Adirondackwannabe's avatar

@Here2_4 Laughs, you are a lunatic.

Kardamom's avatar

@Here2_4 It sounds like you might have been suffering from a severe migraine. I used to get those before I was old enough to talk, and then up until I was about 5 or 6 and not able to verbalize to my parents what was happening. They just thought I was freaking out for no reason. It felt like boulders were coming down on my head and any sounds or light or being touched made it worse.

I stopped having them when I was still very little, until I was in 7th grade and I had one at school. They still didn’t think anything was wrong with me, other than having some sort of a fit, or crying for no reason.
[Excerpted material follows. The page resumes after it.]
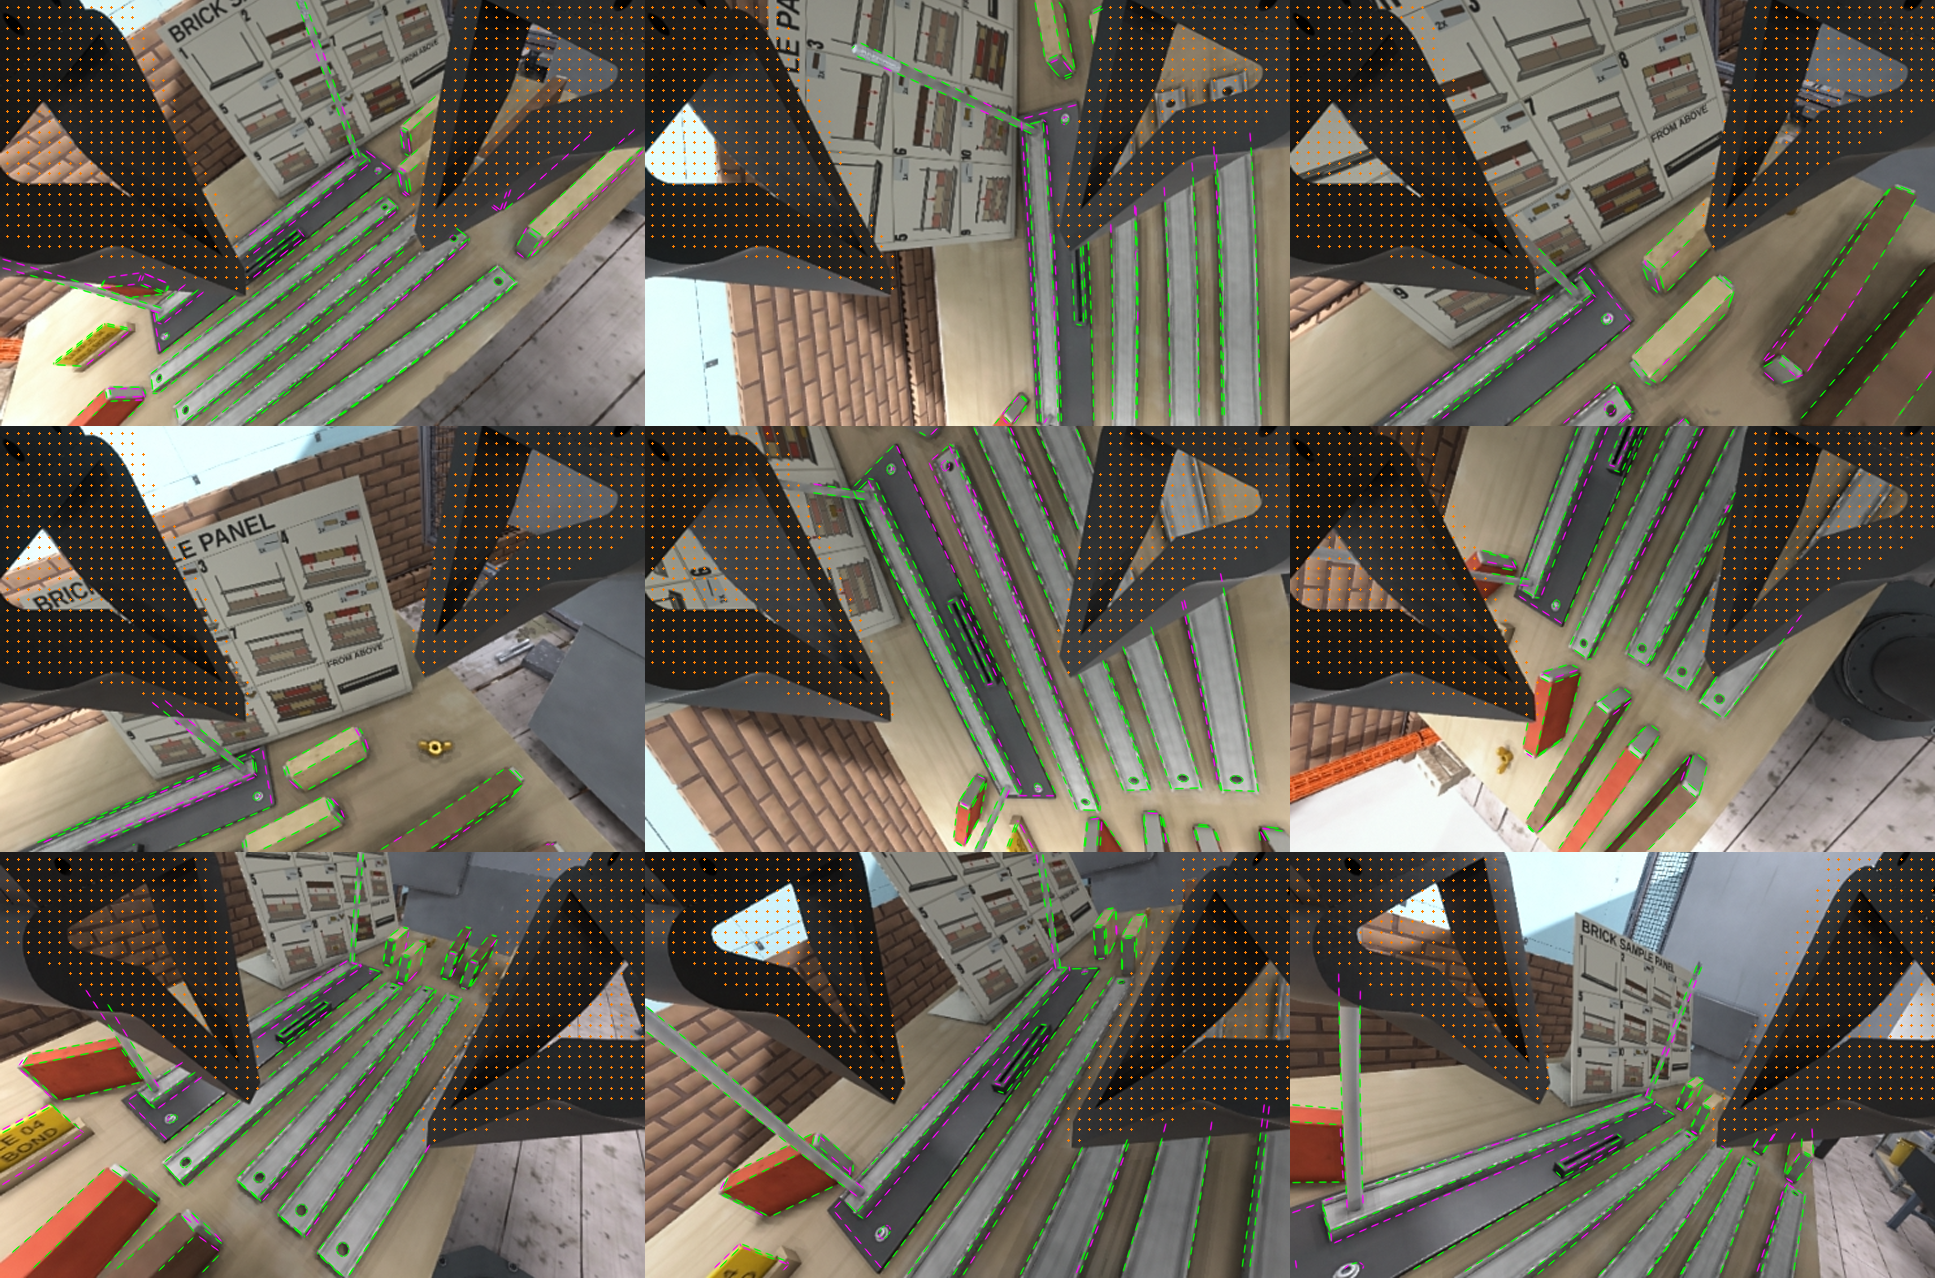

Then, when I was 18 years old, I had what I hope was my last severe migraine. I had all of the exact symptoms that I had had all those years ago, complete with the sense of boulders crushing my head, and this feeling of panic, and and a really bad headache, and this condition called Aphasia (global type). I also had the aphasia when I was a kid, but because I wasn’t fully verbal at 2, 3, 4 and 5 years of age, they just thought I was wigging out for no reason and couldn’t speak clearly. I was diagnosed with a severe migraine at the age of 18. At first they thought I had had a stroke, but then they said it was a migraine, with the aura and all of that business. I have not had one since then and I am now 51 years old. I’m still crossing my fingers that I never have another one. It was scary as shit to not be able to talk, and to not be able to “see” words.

Here2_4's avatar

@Kardamom , that sounds like more suffering than any child should have to experience. I am truly sorry for your pain, and the emotional pain of not being understood.
I feel a need to say more, but I can’t find the words. I just hope life has given you rewards to balance out the hard parts.

Dutchess_III's avatar

@Here2_4 That was an insight. Sounds like you were simply scared of the dark, like many kids are. It puts it in a whole new light (ha ha) to share with us how you felt as a tiny kid. I have always addressed kids being afraid of the dark, in one way or another, and never by ignoring them.
Some people don’t understand that a kid’s fears, even imaginary, are every bit as real and scary to us as our grown up fears.

Dutchess_III's avatar

Oh, how horrible @Kardamom. It is so very sad that kids can’t communicate to adult satisfaction….

Here2_4's avatar

Nobody needs to diagnose my trauma. What I wrote was a farcical memoir of my birth.

Judi's avatar

I posted this question because I was thinking about my earliest memory. I talked to my mother a few years before she died and we figured out it must have been when I was 6–9 months old because I distinctly remember sitting up, and it was before we moved to Oregon because I was facing a fireplace and when I described it to her she said it was the one we had in New Mexico.
I had a little panic attack because I realized I was forgetting things. I, at that time, tried to think back to the first thing I remembered and realized that there must be things I had forgotten. I made a decision that If I forgot everything else, I would remember that moment in time. I remember sitting in front of a brick fireplace, but that’s about all I remember about my surroundings. Mostly I remember being determined to remember that moment.
Funny thing is, now, I am extremely forgetful and scatterbrained. The iPhone has changed my life dramatically by helping me keep track of appointments and things I should do.